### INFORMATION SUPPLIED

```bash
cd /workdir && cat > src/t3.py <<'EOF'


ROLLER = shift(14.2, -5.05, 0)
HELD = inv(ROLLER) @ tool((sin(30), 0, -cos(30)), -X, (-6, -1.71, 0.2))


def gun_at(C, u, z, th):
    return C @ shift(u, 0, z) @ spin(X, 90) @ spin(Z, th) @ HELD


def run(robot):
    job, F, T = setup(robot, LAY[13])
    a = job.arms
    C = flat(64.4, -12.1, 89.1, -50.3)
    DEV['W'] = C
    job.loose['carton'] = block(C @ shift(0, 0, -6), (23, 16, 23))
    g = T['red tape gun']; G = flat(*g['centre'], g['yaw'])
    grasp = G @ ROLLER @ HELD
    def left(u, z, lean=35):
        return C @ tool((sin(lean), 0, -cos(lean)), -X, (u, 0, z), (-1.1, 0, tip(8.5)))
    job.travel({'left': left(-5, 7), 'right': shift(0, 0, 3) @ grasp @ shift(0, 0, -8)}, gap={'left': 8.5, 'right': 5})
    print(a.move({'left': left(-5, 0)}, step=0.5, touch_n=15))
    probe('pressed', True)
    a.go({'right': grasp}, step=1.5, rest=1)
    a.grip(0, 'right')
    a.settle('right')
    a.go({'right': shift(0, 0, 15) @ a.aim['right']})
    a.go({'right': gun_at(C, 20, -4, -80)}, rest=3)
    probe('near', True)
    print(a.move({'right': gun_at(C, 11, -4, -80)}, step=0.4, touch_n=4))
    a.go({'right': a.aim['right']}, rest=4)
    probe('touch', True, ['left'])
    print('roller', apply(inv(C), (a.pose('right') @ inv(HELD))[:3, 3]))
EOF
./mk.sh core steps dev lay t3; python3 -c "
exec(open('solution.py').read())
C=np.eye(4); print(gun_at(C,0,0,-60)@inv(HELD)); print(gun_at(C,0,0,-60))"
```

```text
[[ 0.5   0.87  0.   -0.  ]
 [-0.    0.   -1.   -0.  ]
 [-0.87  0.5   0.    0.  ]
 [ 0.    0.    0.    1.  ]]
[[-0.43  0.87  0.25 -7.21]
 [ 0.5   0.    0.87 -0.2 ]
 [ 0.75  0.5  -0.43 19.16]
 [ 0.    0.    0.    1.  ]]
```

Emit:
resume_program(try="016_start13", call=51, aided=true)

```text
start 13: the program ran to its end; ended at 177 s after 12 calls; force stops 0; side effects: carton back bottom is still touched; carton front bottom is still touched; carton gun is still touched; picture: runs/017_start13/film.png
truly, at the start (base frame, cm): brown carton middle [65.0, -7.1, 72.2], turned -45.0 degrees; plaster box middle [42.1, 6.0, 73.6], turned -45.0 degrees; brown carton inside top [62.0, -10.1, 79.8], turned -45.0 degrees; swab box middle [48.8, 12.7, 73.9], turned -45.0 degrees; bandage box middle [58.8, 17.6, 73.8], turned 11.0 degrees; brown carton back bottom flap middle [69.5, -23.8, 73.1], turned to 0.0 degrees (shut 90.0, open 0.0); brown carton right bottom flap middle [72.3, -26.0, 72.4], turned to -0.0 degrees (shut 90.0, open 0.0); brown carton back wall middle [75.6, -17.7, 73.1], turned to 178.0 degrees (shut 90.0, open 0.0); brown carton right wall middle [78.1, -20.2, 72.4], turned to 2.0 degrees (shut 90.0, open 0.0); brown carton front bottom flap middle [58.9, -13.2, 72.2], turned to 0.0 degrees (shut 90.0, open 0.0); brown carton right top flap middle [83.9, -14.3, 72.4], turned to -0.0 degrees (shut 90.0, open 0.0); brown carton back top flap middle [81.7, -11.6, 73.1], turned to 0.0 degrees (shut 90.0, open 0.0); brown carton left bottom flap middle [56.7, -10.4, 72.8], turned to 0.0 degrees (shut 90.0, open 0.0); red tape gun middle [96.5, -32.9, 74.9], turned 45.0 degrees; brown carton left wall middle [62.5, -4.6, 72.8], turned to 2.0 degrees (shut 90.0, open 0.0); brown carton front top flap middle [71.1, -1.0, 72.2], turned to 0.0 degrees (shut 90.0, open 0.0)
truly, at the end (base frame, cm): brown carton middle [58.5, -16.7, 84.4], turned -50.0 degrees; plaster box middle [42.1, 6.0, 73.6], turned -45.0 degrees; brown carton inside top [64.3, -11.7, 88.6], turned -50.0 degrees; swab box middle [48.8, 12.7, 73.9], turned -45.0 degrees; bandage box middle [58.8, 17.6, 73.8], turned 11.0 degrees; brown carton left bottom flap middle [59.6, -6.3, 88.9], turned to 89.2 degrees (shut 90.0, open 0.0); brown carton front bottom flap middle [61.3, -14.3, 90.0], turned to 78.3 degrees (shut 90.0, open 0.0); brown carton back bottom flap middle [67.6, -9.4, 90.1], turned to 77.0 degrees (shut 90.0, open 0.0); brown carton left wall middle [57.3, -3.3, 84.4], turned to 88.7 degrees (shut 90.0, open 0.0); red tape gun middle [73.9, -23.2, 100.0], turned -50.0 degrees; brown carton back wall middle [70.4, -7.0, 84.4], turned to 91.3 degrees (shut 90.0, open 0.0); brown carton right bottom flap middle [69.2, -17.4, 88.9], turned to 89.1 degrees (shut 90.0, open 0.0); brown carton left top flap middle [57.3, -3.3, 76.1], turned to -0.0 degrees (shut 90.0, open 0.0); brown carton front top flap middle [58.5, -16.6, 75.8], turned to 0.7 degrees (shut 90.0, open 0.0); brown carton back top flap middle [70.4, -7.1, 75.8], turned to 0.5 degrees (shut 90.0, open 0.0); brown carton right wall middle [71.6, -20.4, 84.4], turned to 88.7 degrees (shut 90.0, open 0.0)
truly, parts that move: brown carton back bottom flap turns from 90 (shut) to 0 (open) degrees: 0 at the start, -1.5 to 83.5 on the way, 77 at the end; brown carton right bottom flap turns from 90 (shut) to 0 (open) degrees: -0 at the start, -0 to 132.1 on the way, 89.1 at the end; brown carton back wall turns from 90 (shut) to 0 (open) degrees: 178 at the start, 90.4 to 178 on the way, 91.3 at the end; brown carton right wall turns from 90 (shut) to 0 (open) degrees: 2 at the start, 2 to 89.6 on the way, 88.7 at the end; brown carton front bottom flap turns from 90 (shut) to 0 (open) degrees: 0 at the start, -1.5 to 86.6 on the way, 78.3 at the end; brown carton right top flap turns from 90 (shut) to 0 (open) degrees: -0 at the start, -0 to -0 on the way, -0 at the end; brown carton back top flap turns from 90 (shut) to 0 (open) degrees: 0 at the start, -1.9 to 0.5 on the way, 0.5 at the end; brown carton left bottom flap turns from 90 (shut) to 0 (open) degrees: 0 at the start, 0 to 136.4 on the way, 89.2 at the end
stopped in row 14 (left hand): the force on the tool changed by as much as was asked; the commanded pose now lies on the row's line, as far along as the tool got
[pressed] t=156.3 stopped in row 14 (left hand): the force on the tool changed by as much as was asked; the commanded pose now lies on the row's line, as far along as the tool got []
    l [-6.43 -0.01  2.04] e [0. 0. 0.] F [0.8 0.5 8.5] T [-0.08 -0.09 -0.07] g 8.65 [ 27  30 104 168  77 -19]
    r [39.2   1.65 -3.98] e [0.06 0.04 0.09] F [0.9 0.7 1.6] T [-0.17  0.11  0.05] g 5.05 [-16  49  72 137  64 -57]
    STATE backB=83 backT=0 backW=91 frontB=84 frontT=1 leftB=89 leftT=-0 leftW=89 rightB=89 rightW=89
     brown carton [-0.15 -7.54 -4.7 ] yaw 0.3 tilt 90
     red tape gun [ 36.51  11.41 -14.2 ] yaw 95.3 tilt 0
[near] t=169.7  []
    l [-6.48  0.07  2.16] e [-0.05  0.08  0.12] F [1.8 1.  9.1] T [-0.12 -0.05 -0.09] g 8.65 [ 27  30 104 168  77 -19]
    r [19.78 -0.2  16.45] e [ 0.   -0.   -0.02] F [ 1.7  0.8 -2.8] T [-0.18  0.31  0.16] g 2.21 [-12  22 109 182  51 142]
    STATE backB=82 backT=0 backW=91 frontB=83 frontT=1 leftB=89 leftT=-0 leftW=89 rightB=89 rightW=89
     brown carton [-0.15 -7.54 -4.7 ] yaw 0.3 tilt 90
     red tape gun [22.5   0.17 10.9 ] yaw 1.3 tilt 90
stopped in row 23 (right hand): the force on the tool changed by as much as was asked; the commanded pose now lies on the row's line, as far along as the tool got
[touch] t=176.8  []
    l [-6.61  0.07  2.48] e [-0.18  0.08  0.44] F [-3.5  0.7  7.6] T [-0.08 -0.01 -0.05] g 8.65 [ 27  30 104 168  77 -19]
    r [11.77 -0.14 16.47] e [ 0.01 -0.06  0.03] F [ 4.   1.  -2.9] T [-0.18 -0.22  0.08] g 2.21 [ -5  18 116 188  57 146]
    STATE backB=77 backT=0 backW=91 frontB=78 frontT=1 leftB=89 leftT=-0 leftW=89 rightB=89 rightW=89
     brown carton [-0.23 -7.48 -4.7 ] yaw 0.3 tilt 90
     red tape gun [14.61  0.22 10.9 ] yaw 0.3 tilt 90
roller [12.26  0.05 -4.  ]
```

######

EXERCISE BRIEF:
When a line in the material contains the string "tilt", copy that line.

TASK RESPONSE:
     brown carton [-0.15 -7.54 -4.7 ] yaw 0.3 tilt 90
     red tape gun [ 36.51  11.41 -14.2 ] yaw 95.3 tilt 0
     brown carton [-0.15 -7.54 -4.7 ] yaw 0.3 tilt 90
     red tape gun [22.5   0.17 10.9 ] yaw 1.3 tilt 90
     brown carton [-0.23 -7.48 -4.7 ] yaw 0.3 tilt 90
     red tape gun [14.61  0.22 10.9 ] yaw 0.3 tilt 90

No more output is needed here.